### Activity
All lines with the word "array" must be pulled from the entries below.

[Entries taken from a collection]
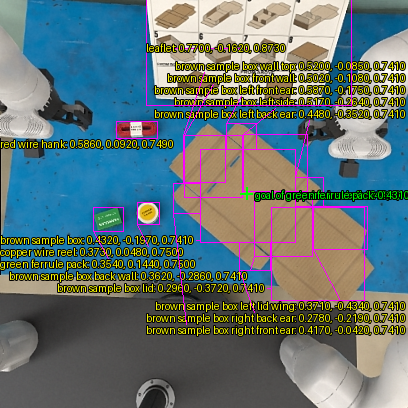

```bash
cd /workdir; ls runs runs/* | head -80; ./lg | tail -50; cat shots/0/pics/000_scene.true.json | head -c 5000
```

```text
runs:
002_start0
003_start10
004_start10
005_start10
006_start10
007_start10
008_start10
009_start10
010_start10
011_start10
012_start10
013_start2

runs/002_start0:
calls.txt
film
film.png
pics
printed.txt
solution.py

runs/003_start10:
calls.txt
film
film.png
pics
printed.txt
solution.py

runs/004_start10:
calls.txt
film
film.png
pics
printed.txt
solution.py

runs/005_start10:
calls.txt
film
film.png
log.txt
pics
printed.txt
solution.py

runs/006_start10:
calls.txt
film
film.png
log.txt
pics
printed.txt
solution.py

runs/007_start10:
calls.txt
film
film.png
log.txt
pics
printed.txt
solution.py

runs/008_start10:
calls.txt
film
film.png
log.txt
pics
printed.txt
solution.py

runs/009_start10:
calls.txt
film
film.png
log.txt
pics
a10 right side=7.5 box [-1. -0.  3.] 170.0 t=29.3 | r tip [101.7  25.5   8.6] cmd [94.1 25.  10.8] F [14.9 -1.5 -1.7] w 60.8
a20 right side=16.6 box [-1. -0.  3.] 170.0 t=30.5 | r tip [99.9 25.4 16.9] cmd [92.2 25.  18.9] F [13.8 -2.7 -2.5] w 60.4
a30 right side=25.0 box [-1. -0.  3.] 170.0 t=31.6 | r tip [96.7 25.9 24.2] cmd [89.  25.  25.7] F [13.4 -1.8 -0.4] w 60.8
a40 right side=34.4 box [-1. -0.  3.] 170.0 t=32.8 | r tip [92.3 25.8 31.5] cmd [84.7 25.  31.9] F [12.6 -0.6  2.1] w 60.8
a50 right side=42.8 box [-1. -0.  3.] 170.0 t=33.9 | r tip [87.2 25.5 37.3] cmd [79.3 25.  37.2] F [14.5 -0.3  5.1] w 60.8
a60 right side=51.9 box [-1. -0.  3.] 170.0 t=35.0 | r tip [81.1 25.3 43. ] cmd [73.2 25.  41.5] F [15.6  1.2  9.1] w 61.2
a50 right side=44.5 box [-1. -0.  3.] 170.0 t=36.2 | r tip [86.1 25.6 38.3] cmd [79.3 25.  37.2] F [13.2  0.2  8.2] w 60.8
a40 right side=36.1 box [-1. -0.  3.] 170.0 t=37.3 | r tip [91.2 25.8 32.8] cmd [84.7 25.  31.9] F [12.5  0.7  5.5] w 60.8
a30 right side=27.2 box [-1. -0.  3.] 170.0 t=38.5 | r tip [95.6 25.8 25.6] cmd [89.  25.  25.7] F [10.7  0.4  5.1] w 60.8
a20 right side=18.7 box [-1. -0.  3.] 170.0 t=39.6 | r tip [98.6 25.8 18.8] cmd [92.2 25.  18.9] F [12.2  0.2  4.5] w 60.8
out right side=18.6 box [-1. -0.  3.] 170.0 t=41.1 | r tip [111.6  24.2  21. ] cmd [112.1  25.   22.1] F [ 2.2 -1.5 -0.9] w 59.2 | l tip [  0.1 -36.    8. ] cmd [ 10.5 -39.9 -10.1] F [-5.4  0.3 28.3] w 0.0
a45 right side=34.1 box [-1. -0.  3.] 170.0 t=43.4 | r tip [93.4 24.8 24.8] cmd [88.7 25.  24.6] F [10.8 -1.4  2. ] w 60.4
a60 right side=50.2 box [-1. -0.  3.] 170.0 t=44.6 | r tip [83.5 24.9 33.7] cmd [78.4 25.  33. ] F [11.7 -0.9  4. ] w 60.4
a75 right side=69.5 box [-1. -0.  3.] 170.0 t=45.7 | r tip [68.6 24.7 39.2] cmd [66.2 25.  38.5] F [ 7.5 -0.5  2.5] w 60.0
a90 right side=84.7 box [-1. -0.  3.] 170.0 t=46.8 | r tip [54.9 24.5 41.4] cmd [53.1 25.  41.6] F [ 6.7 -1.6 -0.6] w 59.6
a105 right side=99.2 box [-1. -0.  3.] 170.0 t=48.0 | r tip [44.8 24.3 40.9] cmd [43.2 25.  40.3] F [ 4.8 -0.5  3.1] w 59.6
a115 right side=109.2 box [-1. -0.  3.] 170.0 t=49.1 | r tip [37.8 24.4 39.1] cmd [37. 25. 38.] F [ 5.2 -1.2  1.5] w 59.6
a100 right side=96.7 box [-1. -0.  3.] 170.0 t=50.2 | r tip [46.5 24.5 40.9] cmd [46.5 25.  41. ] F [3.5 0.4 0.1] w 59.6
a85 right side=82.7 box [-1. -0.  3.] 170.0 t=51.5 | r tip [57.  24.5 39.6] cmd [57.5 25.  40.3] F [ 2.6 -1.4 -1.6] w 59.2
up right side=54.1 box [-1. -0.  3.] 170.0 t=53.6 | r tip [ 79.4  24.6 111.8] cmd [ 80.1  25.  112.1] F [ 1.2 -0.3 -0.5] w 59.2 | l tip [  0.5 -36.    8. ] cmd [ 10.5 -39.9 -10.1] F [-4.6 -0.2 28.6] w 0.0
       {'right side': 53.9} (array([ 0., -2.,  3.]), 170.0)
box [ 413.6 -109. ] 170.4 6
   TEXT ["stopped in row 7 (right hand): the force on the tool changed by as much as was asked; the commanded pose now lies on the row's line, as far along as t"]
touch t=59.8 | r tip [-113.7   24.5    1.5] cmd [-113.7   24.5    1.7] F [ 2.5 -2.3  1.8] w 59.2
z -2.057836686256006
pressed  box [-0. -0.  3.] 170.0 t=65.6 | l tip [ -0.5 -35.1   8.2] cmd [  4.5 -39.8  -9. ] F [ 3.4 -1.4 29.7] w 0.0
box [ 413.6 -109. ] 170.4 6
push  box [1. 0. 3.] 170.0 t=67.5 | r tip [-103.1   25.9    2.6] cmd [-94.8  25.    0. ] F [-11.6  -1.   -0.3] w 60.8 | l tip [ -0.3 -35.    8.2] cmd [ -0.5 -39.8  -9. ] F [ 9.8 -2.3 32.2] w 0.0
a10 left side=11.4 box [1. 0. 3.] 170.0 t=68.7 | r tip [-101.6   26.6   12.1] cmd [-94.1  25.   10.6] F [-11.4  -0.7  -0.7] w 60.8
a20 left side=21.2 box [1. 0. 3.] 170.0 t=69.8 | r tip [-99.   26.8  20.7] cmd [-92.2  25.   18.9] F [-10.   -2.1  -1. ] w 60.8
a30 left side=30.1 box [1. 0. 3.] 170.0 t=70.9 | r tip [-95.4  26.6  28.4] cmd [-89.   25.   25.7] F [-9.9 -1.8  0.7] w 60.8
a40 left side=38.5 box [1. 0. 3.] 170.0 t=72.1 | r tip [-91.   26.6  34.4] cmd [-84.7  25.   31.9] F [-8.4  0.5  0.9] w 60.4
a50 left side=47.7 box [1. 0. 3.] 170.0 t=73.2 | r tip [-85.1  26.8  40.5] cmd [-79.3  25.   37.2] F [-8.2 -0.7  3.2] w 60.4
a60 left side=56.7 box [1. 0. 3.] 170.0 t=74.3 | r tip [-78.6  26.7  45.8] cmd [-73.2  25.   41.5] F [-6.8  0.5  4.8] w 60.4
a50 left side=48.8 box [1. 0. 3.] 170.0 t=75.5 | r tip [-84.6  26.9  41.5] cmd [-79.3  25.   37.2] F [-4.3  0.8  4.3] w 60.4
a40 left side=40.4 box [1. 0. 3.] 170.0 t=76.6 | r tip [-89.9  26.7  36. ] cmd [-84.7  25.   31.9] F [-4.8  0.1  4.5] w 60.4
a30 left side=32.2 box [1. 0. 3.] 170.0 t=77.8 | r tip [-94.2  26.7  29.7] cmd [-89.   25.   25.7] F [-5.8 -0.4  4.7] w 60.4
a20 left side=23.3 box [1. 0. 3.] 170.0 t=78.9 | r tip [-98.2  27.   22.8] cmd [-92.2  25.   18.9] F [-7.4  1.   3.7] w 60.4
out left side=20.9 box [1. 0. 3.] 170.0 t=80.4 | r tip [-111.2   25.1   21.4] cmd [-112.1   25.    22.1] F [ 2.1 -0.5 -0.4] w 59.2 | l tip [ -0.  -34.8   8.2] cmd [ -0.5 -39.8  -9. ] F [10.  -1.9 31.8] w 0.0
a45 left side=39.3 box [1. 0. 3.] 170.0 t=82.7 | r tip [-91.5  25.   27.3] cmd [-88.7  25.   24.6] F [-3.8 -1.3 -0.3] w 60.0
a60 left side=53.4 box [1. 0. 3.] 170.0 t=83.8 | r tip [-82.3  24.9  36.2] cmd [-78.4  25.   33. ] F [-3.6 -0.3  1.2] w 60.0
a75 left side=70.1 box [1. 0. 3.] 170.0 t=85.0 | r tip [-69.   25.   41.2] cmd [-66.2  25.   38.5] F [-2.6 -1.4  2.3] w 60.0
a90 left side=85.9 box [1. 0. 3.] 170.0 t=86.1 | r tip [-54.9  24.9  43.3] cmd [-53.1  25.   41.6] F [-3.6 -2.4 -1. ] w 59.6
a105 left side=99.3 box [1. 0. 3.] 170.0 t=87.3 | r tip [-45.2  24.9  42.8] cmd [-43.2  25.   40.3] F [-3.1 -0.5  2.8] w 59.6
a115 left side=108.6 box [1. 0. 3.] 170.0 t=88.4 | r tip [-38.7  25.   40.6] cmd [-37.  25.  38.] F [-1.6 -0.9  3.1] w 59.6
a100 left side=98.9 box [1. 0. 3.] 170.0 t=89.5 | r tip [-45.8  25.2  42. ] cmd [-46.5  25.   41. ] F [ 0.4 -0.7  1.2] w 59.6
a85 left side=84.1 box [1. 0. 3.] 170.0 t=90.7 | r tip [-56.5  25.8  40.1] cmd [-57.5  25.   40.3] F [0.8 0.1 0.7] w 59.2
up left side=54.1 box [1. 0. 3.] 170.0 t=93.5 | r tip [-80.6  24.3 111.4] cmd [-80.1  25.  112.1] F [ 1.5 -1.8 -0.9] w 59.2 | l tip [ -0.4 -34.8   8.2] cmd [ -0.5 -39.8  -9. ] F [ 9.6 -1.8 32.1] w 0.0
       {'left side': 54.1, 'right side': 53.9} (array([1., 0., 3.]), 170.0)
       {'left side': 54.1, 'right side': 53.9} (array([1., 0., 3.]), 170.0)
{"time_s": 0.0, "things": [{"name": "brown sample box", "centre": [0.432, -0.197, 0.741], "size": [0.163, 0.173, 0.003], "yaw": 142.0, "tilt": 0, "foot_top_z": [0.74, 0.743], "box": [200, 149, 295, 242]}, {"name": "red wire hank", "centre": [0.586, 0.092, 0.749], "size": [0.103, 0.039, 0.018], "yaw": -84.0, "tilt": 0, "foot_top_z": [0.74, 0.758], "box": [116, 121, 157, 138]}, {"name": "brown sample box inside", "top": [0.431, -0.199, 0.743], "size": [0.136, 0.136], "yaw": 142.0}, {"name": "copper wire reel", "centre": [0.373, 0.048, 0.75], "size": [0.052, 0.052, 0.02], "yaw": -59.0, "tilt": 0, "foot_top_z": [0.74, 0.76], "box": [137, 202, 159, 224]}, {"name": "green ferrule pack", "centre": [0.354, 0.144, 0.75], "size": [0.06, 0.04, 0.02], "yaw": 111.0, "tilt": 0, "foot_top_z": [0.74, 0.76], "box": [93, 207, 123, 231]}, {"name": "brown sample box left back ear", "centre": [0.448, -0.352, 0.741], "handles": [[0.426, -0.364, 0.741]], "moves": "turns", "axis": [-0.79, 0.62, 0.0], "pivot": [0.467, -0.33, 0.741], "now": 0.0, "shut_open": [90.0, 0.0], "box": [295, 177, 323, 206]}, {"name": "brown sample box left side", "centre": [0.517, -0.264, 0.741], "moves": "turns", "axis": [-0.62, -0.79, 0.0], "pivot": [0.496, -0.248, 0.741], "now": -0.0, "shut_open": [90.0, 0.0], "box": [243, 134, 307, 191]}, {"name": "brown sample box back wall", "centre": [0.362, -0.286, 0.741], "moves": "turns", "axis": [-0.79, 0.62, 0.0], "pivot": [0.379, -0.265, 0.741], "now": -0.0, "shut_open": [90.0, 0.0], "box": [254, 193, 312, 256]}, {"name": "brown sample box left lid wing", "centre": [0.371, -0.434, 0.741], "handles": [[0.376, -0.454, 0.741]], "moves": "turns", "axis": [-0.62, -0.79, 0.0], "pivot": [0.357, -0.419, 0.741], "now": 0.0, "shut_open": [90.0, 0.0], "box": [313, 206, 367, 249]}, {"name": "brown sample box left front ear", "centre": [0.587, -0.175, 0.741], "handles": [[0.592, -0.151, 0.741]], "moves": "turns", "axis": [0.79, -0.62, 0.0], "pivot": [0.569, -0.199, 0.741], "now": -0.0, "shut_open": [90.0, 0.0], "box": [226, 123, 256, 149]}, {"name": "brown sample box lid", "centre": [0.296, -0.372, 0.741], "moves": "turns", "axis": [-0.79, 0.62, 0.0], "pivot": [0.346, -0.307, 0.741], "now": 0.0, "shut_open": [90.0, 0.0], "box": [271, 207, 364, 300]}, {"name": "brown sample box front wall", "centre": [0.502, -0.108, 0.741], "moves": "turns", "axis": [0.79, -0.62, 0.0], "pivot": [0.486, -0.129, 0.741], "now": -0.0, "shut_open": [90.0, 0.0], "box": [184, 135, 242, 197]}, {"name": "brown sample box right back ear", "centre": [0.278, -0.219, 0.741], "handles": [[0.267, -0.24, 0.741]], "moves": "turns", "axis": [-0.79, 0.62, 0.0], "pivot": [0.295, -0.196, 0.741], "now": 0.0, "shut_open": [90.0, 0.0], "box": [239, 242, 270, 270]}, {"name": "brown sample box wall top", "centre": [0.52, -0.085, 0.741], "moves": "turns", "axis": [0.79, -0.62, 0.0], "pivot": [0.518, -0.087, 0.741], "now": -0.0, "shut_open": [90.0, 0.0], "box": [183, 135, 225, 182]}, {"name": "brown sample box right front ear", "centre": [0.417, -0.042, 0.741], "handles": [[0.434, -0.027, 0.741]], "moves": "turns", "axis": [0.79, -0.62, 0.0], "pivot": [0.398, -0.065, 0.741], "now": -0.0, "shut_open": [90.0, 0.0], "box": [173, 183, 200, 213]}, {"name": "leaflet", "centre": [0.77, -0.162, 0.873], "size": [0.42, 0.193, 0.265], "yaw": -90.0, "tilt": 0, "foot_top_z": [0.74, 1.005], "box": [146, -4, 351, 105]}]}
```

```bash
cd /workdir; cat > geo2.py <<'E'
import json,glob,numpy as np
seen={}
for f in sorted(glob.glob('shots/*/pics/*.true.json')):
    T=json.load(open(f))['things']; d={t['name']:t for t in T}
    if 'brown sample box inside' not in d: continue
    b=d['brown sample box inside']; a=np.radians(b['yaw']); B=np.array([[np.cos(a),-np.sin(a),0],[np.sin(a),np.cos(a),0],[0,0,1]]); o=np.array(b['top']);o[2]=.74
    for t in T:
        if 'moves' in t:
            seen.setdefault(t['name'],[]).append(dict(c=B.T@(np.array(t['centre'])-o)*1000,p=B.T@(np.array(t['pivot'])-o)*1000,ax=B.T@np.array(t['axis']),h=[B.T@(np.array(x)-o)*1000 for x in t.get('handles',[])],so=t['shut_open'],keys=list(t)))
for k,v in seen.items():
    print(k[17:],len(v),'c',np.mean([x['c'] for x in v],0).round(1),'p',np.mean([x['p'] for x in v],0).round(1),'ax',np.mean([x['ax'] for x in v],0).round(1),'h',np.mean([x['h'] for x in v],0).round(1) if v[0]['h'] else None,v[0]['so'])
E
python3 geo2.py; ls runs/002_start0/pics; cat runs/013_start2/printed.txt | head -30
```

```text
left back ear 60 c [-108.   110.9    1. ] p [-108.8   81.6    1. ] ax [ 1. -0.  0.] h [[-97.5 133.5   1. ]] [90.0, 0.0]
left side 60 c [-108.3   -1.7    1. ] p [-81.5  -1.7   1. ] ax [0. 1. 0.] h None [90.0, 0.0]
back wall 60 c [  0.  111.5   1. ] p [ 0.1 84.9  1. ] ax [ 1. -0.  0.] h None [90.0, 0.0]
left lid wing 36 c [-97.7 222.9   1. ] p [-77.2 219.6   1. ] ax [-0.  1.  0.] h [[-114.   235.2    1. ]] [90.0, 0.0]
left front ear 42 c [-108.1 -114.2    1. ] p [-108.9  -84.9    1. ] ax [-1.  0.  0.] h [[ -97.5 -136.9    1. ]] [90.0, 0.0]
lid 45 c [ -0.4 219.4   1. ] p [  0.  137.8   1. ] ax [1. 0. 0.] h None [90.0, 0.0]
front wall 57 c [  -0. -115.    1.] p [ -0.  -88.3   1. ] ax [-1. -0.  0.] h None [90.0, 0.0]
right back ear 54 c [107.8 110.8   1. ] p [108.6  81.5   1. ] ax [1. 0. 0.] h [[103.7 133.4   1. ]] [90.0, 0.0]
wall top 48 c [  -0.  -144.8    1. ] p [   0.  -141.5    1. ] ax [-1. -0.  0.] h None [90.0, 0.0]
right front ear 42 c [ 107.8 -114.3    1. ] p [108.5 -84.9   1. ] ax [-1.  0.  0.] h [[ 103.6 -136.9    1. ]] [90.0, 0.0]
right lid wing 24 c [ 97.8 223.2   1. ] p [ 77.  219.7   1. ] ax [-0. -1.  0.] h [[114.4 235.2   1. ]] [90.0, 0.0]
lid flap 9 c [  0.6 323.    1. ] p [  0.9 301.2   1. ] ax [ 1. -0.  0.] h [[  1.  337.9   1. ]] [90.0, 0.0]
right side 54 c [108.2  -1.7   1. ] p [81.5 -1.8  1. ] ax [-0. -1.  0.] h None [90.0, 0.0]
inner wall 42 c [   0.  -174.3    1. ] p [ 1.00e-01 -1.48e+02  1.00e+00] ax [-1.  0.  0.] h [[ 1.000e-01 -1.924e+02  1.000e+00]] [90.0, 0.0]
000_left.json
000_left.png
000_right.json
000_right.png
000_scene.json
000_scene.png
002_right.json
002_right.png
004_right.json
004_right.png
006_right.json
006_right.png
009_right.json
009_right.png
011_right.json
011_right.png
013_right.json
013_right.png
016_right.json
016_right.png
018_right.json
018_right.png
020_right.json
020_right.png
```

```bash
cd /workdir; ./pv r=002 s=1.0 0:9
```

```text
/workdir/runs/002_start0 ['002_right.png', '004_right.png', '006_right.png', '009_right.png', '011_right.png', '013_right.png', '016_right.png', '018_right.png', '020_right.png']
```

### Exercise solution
       {'right side': 53.9} (array([ 0., -2.,  3.]), 170.0)
       {'left side': 54.1, 'right side': 53.9} (array([1., 0., 3.]), 170.0)
       {'left side': 54.1, 'right side': 53.9} (array([1., 0., 3.]), 170.0)
    b=d['brown sample box inside']; a=np.radians(b['yaw']); B=np.array([[np.cos(a),-np.sin(a),0],[np.sin(a),np.cos(a),0],[0,0,1]]); o=np.array(b['top']);o[2]=.74
            seen.setdefault(t['name'],[]).append(dict(c=B.T@(np.array(t['centre'])-o)*1000,p=B.T@(np.array(t['pivot'])-o)*1000,ax=B.T@np.array(t['axis']),h=[B.T@(np.array(x)-o)*1000 for x in t.get('handles',[])],so=t['shut_open'],keys=list(t)))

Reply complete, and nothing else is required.